El maestro Juan Martínez que estaba allí
Juan Martínez existió
La expresión cultura local siempre me ha parecido una contradicción en los términos; valga el origen asturiano de José Luis Piquero, que se imbuye de yodo en Islantilla durante todo el año, para justificar este artículo sobre un poeta vecino, vecino más conocido, temo, fuera de nuestra provincia que dentro de sus límites.
Recibo una carta de presentación inmejorable, para quien no lo haya paladeado aún: sus Cincuenta poemas. Antología personal (1989-2014). Publicado por la editorial La Isla de Siltolá, este libro tiene toda la apariencia de ser bisagra entre la escritura de juventud y la madurez por llegar todavía de un autor joven para los parámetros literarios, pues apenas roza la cincuentena, y condensa un cuarto de siglo de lenta producción poética.

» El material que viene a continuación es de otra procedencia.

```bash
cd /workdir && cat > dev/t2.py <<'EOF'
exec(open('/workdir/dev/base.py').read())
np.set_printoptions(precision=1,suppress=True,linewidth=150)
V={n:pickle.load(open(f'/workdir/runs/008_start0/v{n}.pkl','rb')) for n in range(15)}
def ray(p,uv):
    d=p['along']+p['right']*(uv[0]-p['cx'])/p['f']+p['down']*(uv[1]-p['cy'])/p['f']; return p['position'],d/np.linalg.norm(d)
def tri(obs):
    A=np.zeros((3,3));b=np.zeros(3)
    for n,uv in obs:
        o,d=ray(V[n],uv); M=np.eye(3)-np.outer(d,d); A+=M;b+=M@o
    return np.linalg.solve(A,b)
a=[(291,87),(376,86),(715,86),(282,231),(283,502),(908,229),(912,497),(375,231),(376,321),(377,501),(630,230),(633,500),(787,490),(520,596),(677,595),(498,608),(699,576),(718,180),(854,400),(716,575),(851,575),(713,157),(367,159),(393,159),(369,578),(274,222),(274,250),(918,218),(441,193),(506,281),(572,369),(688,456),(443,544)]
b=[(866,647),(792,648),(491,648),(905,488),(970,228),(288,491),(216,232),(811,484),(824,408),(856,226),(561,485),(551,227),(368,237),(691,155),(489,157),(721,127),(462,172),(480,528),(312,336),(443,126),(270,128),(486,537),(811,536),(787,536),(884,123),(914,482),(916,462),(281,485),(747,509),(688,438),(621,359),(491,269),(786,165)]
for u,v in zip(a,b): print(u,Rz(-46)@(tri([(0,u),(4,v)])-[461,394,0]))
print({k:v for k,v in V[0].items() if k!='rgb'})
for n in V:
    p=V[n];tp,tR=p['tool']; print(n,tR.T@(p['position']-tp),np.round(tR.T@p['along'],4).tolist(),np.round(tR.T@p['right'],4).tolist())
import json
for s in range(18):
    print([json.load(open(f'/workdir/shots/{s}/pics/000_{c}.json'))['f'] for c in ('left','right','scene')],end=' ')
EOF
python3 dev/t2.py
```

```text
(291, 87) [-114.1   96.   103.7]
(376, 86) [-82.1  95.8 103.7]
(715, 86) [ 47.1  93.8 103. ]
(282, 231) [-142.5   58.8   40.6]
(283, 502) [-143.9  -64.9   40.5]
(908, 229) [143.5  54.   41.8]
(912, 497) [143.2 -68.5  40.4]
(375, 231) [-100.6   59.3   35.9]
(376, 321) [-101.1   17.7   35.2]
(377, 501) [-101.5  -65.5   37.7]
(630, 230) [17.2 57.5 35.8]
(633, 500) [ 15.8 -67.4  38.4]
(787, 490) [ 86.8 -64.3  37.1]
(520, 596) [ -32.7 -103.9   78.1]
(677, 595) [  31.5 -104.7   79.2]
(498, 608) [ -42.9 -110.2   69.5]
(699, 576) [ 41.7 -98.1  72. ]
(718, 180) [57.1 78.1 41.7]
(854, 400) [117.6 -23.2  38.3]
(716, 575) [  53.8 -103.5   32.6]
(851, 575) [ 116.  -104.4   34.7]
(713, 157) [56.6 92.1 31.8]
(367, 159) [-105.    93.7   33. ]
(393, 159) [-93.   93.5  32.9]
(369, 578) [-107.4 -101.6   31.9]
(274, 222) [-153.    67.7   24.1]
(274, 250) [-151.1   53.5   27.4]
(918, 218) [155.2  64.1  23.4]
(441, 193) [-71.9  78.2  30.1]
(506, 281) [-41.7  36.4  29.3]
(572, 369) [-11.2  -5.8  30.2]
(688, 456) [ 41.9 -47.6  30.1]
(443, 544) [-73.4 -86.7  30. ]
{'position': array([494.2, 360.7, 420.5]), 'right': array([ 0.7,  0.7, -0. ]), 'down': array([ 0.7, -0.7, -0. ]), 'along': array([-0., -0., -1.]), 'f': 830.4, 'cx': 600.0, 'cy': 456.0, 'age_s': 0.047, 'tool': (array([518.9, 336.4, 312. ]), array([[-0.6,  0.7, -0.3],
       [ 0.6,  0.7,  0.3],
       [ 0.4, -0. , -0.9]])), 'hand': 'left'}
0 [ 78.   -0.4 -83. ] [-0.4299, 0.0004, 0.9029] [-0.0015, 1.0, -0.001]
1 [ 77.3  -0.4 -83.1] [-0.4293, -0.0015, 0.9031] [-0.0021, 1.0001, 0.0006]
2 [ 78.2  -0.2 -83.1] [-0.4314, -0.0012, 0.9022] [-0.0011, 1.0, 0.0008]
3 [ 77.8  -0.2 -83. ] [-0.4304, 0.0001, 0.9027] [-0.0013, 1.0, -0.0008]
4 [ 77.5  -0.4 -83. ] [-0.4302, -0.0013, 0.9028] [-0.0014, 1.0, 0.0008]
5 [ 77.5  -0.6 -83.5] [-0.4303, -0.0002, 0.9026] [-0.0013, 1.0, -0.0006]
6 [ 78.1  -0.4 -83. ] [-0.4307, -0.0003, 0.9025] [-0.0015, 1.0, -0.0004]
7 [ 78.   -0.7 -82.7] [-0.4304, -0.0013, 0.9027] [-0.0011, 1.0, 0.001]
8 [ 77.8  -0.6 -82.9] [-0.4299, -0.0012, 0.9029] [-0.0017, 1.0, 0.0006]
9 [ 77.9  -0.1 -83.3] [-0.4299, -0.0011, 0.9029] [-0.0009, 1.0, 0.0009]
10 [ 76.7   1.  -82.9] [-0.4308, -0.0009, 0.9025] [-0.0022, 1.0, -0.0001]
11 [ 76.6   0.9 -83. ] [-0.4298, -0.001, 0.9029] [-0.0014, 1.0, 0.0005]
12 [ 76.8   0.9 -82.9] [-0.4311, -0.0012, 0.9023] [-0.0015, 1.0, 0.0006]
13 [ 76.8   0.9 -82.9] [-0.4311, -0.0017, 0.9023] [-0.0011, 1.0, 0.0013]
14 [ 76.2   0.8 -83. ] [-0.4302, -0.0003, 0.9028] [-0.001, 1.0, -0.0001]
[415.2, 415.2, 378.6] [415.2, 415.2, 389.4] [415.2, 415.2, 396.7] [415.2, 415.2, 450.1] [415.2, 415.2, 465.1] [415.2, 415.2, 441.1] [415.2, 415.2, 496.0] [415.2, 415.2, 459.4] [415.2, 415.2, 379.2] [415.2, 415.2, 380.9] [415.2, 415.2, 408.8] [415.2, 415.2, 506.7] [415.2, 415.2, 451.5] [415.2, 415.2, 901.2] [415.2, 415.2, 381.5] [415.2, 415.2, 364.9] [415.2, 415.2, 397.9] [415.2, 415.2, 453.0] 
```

Vamos a empezar por lo que algunos creen desagradable: la teoría. Literatura es el uso de los recursos lingüísticos para expresar algo. Itero: no me valen ni los simples ingeniosos ni los embustidores de fantasías locas; de ahí, la necesidad de conocer la tradición, aunque sea para enterrarla. Cuando cojo un poeta lo primero que miro es si es capaz de manejar con soltura la forma, la horma, esto es: el verso. Primera prueba superada, basta coger la Carta para escribir o recibir cualquier día para encontrar endecasílabos y alejandrinos que fluyen con la naturalidad de una prosa no calculada y, sin embargo, guardan una interesante armonía de ideas y ritmo, siendo el acento interno de los versos la guía por la que van fluyendo los conceptos que nos despiertan para la melancolía o nos espolean el presente. Piquero es un poeta. No siempre llega uno a esta conclusión ante lo que lee, por muchos intros que haya pulsado el supuesto vate.
Segunda prueba: la autenticidad del discurso. Leyendo a Piquero tiende uno a caer en la trampa de interpretar sus poemas como una exposición brutal de su biografía; en el fondo, la Literatura siempre es un catálogo de las miserias y grandezas de sus autores, pero construir un yo poético convertido en horizonte en el que el lector pueda mirar su propia vida y, por tanto, convertir un discurso en auténtico, comprometido y útil, eso es poesía, y parece que Piquero la conoce.
Hay una sensación de unidad en estos poemas, compuestos durante media vida; la amoralidad es patente, entiéndase: no hay lecciones, sino reflexiones; no hay directrices, sino la sorpresa eterna de todo humano condenado a vivir la vida; en cierta medida, late un existencialismo emotivo porque el personaje no aparece como factor de la realidad, sino como víctima suya; sentimos simpatía por las personas de sus poemas porque, como nosotros, a nada que nos pensemos en el mundo, vemos nuestra insignificancia, la inexistente trascendencia de nuestros actos y la vanagloria de creernos marionetas de una obra que nadie escribió en realidad. En la poesía de Piquero no cabe Dios. Esa soberbia de quien se cree digno de la divinidad queda para el crédulo aspirante a paraísos. El Edén de este asturiano es el mundo del hombre, con sus debilidades, pecados, inseguridades e incoherencias. No puedo dejar de recomendar, en esta misma editorial, el impactante Caín de Lord Byron, magníficamente traducido por este adoptado del Sur.
Quemaduras forma parte de un puñado de inéditos añadidos al final del libro, permitiéndonos hacernos una idea de sus nuevos derroteros, la nueva mirada sobre la sorpresa permanente de verse viejo en un mundo que ya nos sobrepasa a cierta edad, donde el joven con "su escupitajo traza un bello arco hacia nosotros"... Y nosotros sabemos que algún día éste verá venir el de otro, pero ya no estaremos aquí para contarlo.